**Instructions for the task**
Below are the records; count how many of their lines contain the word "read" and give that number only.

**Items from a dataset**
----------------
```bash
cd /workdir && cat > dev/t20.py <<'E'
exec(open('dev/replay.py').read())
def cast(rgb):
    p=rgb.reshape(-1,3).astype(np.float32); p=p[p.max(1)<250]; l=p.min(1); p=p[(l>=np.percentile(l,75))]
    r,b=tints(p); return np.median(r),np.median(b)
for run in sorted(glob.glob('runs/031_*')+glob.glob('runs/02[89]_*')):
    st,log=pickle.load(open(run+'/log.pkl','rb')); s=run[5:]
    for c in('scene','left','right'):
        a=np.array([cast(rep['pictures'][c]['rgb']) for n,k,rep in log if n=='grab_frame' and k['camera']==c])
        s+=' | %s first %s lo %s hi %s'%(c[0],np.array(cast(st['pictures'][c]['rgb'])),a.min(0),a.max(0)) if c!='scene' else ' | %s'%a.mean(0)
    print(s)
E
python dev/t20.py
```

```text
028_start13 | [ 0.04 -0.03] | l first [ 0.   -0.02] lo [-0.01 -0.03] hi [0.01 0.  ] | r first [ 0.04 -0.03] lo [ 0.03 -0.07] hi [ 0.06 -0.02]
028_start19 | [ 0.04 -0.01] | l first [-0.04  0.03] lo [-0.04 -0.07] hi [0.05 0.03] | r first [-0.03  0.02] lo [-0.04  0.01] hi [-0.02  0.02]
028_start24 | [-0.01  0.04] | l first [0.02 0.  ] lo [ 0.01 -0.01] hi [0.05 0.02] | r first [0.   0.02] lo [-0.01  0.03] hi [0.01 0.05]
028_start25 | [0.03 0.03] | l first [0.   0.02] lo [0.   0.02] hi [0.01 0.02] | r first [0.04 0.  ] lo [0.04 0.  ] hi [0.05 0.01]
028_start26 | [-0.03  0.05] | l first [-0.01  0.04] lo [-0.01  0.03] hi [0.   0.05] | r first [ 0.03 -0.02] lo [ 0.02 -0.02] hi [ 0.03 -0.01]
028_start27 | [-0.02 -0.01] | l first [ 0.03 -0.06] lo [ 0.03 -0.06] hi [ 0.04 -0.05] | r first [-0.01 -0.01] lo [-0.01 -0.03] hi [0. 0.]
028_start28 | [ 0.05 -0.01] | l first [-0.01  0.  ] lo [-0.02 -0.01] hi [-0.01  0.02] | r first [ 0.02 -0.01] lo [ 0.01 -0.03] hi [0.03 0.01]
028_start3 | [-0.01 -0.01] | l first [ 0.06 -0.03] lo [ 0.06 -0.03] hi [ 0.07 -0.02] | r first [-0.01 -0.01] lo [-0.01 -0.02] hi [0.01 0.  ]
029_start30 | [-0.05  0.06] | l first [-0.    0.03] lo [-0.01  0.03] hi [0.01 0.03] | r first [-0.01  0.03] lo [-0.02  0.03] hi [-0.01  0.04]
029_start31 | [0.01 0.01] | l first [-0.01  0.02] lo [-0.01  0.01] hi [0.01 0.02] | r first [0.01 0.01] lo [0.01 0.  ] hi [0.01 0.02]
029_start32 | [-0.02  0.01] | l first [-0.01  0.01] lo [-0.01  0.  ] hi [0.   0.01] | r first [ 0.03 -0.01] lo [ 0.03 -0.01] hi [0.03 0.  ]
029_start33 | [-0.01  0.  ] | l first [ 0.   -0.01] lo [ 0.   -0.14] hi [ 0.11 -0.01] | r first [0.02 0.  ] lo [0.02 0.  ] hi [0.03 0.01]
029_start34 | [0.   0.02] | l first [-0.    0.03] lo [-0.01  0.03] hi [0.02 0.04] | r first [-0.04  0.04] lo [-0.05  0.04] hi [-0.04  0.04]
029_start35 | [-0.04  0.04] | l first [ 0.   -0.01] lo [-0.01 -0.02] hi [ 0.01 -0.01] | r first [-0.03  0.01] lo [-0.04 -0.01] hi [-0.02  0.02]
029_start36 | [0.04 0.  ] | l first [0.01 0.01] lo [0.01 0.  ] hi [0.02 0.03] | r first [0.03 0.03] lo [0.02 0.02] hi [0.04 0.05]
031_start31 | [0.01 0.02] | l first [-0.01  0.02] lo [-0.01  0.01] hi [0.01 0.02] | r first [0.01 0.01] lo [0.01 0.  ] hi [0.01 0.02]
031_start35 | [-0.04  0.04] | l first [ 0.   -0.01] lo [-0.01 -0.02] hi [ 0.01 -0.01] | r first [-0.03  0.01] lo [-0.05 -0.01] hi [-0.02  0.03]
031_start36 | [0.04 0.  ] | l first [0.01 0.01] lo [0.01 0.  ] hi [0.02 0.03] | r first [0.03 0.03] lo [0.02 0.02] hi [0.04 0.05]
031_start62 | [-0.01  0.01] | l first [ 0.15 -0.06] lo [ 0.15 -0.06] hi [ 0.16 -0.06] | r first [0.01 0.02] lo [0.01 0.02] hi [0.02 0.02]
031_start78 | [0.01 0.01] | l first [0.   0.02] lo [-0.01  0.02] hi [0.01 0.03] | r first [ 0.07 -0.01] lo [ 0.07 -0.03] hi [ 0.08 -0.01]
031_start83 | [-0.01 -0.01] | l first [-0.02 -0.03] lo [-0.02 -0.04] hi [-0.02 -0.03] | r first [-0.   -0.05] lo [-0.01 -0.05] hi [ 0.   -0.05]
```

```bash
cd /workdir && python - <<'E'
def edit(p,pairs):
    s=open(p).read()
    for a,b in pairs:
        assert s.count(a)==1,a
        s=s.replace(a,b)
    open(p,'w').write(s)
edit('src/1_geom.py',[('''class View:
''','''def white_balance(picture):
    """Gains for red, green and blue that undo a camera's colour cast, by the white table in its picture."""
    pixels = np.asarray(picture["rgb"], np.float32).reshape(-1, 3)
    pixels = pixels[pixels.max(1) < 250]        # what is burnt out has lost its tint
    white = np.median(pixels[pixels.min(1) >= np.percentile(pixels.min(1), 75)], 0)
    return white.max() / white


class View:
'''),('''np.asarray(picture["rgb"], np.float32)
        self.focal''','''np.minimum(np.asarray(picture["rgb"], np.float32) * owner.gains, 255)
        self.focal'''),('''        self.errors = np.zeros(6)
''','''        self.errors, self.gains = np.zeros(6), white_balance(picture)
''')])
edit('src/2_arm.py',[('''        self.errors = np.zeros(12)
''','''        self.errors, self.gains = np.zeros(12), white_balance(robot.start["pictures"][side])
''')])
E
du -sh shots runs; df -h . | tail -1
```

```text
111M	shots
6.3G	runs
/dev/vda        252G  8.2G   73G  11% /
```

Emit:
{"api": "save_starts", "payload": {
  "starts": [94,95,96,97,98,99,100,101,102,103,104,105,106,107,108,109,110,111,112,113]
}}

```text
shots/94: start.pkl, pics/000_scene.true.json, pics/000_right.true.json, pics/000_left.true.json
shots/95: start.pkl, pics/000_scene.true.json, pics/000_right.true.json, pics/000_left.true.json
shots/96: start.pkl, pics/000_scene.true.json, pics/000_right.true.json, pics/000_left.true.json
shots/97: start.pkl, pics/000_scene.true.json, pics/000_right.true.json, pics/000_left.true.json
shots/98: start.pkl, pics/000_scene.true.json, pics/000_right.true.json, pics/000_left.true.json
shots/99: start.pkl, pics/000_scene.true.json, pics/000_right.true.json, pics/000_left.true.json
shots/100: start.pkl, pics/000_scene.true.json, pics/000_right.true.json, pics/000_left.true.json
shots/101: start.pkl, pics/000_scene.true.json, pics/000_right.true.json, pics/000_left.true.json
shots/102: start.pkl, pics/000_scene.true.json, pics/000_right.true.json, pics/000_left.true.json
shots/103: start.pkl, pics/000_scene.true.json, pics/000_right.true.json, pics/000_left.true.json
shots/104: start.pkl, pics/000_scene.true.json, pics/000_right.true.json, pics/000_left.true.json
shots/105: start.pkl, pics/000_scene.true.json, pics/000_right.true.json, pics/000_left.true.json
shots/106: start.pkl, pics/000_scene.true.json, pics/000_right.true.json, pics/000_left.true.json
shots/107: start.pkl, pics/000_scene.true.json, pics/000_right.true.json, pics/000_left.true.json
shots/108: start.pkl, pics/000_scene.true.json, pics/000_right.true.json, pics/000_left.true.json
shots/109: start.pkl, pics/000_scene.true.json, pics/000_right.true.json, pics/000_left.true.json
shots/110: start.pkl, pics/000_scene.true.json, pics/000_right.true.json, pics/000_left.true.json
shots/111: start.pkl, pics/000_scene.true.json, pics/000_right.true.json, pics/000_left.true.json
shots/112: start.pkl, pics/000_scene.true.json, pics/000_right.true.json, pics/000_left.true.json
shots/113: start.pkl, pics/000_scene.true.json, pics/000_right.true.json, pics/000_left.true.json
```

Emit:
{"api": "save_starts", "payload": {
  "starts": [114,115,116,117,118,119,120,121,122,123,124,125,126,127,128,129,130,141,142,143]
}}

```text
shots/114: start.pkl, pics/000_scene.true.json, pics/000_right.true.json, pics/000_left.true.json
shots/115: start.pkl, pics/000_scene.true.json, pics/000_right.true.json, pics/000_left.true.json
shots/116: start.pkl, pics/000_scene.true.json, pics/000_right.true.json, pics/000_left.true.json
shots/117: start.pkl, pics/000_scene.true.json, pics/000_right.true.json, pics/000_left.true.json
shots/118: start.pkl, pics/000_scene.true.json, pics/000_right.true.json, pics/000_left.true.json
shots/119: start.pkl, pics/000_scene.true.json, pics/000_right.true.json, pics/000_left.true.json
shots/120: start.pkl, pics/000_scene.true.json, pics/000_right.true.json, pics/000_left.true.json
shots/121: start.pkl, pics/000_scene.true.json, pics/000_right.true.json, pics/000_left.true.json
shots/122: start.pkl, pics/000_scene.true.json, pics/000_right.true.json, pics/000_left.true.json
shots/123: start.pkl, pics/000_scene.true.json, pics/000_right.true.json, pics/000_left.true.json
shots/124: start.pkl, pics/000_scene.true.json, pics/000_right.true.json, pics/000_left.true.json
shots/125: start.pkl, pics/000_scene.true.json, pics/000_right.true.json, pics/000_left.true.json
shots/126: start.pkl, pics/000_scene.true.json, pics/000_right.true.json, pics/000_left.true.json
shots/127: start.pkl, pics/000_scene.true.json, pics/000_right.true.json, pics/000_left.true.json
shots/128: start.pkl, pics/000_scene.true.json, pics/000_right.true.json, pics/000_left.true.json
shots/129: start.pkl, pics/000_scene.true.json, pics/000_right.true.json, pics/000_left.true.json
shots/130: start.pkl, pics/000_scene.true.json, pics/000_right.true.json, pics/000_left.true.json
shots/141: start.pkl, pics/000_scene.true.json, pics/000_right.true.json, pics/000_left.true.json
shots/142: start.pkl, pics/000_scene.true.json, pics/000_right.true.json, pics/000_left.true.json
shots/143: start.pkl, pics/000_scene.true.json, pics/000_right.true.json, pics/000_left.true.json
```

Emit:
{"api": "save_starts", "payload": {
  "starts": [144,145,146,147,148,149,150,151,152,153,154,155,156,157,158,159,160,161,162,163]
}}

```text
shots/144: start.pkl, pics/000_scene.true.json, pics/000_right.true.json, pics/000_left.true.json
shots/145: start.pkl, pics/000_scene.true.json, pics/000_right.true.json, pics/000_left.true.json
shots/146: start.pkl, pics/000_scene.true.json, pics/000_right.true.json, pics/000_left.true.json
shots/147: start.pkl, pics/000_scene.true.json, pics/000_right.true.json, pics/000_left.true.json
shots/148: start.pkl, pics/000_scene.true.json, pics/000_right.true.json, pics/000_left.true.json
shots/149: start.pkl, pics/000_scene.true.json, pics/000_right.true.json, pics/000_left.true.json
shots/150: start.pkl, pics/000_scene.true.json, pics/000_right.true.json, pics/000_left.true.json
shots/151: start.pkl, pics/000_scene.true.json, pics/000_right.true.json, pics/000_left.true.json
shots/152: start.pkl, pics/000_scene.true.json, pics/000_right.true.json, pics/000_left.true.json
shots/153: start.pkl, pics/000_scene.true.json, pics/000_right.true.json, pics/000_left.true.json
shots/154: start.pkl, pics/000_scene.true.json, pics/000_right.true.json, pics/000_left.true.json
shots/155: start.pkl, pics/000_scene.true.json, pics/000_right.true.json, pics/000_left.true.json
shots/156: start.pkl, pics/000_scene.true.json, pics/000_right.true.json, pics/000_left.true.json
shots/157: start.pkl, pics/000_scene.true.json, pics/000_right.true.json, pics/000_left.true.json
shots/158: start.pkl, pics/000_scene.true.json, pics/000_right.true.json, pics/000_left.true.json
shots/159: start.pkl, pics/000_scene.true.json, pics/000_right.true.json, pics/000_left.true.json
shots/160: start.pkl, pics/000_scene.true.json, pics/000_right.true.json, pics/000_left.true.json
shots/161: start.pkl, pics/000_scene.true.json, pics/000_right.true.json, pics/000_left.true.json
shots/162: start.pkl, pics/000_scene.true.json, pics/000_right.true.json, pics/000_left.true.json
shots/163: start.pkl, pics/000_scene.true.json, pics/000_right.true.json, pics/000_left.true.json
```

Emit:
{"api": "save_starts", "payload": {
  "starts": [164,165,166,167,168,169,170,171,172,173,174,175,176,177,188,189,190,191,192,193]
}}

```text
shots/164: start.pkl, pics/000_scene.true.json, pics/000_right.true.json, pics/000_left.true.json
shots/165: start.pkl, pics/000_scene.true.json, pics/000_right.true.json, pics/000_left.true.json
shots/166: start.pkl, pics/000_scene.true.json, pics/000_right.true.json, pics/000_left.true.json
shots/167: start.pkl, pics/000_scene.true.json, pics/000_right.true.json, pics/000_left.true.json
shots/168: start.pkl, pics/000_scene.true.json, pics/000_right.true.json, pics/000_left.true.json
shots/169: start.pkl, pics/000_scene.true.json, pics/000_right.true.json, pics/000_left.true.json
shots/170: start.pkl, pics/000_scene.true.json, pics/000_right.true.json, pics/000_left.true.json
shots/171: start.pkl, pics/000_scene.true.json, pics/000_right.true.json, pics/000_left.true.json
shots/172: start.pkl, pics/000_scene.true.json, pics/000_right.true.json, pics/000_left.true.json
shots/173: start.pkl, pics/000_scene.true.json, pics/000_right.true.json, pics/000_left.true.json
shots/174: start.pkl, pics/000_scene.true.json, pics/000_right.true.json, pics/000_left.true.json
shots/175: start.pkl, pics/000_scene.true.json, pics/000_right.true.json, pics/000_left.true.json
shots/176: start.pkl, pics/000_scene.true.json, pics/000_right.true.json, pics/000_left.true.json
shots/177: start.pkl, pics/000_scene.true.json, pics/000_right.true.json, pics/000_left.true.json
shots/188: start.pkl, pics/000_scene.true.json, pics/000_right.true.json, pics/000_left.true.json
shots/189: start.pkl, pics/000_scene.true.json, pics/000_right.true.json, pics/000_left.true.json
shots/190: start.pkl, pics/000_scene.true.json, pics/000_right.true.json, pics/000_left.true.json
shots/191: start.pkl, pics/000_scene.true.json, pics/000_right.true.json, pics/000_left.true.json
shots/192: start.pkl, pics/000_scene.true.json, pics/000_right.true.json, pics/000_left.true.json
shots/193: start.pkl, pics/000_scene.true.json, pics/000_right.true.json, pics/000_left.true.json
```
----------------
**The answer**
2